Беглый дедушка | страница 32



Дед задумался. Верить малышу с ходу у него пока не получалось. Мы чуток помолчали: деду нужно было время подумать.

– Это они вроде как конкурентов убирают, ну молодцы! – восхитился дед, подумав и согласившись, – А ты и впрямь паренек непростой, Сережка. И насчет Вадима ты прав. Мало ли чего у человека в душе. Мама говорила, что его тоже помотало по необъятной.

– По чему помотало? – не понял я.

– По необъятной – объяснил дед, – Песня такая была, про то, что наша страна необъятная. «Человек проходит, как хозяин, необъятной Родины своей».

– Я этого слова не знаю, «необъятной», – признался я, и что-то щелкнуло в голове.

– Необъятной, это означает, что её нельзя объять, то есть обнять, – пояснил дед, – Такая она большая.

Но я уже почти не слушал его, меня крайне заинтересовало, что там у меня щелкнуло.

– Что ж вы её не обнимаете, – сказал я рассеянно, разговор поддержать, – Может, она потому и необъятная, что вы её не обнимаете. Может, вы просто не пробовали её обнимать – мало ли, что большая.

– Это точно, – кивнул дед, – мы потому ее и профукали, что не обнимали.

Не знаю, чего там они профукали. Мы вот с мамой тоже трёшку профукали после смерти папы. Не то, чтобы профукали, просто не потянули, обменяли на двушку. Мы же тогда не знали, что к нам приблудится наш чудный дед.

Чудное в нем то, что он говорит со мной, как мама, то есть – как со взрослым. И меня это так расплавило, размурлыкало до полной неги, что я впервые в жизни не записал непонятное слово, а сразу спросил, что оно значит. Необъятная…

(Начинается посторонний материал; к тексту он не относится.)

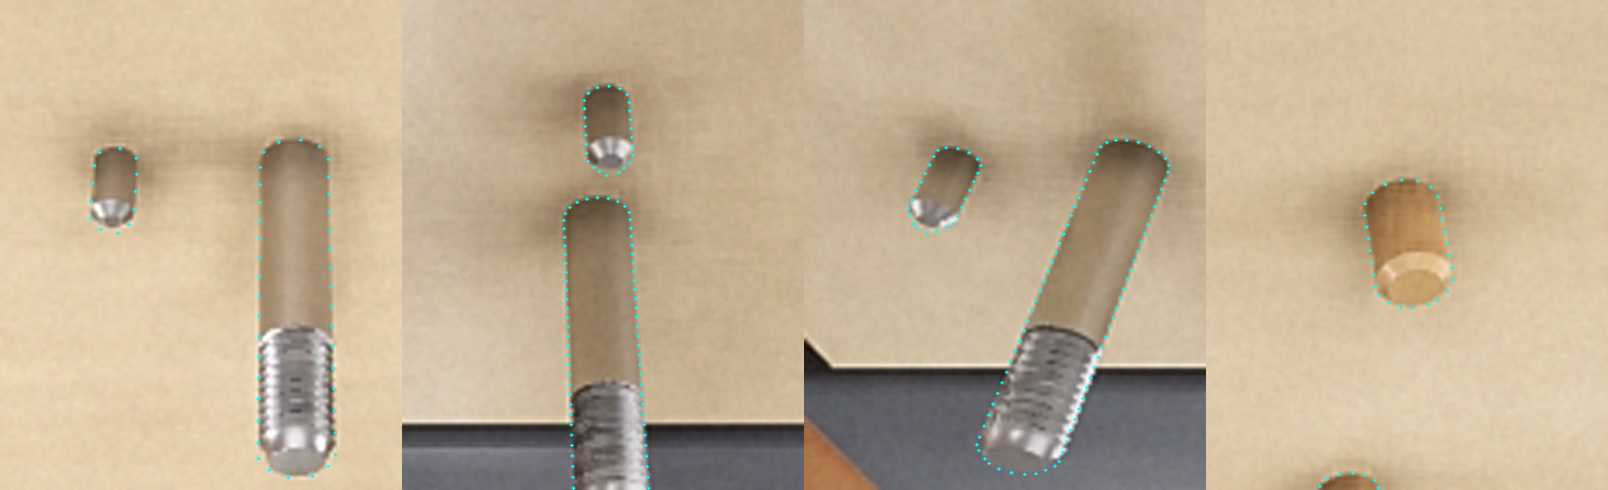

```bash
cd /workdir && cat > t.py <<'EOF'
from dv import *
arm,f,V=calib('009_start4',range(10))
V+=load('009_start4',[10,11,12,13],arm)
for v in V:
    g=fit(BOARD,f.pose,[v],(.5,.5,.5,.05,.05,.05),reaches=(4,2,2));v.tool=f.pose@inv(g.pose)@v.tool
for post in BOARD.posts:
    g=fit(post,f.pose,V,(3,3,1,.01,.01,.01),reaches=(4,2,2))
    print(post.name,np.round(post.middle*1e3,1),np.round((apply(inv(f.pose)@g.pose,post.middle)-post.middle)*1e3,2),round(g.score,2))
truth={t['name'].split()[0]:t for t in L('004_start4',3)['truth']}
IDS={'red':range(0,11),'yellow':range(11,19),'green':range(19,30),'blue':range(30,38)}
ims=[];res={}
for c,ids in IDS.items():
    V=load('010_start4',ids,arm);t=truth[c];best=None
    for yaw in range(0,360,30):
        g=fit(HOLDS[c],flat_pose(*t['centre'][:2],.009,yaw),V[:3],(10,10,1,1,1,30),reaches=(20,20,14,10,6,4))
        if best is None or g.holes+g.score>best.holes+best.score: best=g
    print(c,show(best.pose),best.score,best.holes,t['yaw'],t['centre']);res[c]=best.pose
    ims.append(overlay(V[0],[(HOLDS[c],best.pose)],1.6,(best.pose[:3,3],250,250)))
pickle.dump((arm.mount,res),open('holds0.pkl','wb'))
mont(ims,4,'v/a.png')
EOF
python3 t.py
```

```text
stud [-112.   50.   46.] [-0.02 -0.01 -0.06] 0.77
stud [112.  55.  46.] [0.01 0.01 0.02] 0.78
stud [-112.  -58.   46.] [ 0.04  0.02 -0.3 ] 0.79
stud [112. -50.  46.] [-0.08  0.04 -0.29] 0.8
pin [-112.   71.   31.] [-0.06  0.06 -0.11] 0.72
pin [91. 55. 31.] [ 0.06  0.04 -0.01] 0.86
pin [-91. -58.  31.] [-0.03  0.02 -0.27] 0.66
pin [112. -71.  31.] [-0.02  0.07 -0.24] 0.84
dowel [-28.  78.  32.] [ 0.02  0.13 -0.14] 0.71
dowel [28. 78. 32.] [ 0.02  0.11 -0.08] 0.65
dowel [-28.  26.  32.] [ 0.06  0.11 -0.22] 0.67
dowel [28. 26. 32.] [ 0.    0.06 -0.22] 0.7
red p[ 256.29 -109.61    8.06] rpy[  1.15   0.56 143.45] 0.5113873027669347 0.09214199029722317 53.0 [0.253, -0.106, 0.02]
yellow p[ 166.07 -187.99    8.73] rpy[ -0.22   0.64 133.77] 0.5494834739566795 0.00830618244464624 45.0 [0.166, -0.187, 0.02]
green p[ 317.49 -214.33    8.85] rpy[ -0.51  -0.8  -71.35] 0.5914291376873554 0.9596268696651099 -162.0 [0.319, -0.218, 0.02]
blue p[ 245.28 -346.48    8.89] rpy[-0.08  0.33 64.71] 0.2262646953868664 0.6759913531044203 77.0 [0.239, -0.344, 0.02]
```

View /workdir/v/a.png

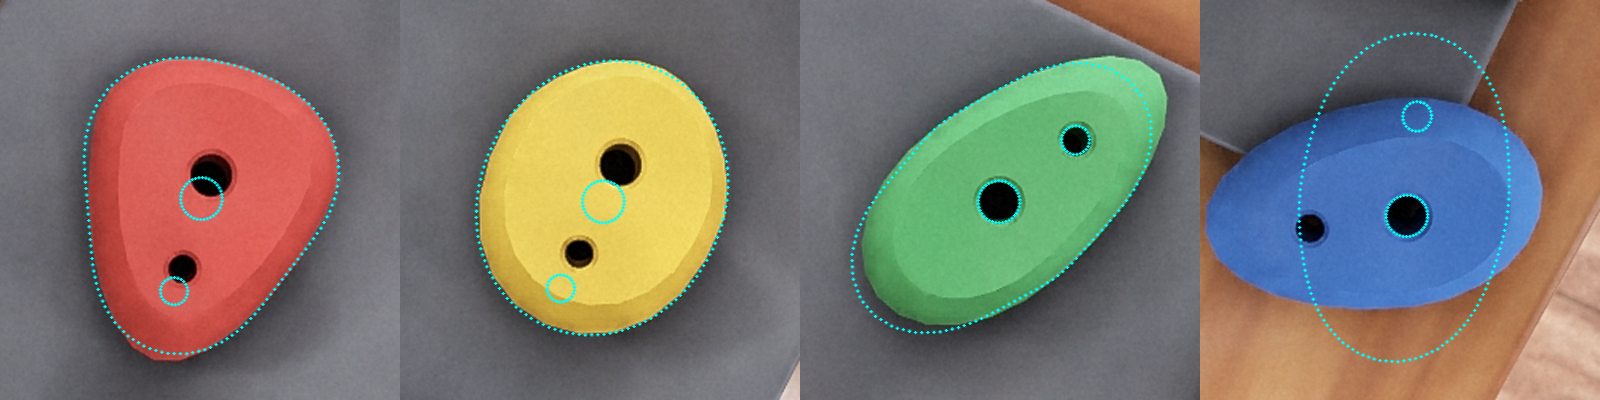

Такого раньше не было, раньше я вроде как стеснялся. А сейчас будто показатель взрослости еще на одно деление провернулся.

Вот именно это у меня в голове и щелкнуло.

Глава 11

Я давно понял, что человек взрослеет щелчками. Иногда жизнь по носу щелкает, иногда шерстяной свитер по пальцам статическим электричеством. Иногда человек сам щелкает семечки, пока замечание не сделают, что мусорит у подъезда. Но последнее не про меня, я семечки не люблю. Да это и не умно: ведь тогда семечки взрослеют, а не ты.

Когда меня необъятно щелкнуло, и я понял, что дед мне теперь первый друг после мамы, то отдавать его геростратам вообще стало никак. В смысле, никак не отдавать.

– Дед, – попросил я, – давай сделаем так, чтобы тебе у нас стало хорошо. Настолько хорошо, чтобы ты не захотел от нас уходить, даже если геростраты тебя за уши тащить станут.

Я сидел на кровати, как не положено в рабочее время. Дед занял мое кресло за моим письменным столом, и мои собственные уши горели от счастья, что я могу своему деду уступить стул. Вломись сейчас в нашу комнату ювеналы, да схвати меня за уши… Я аккуратно потрогал правое ухо – огонь! Дед смотрел на меня с улыбкой, полуобернувшись влево. Кажется, он догадывался, что мы уже семья. Но я ему пока об этом не говорил, чтобы не спугнуть, мало ли что.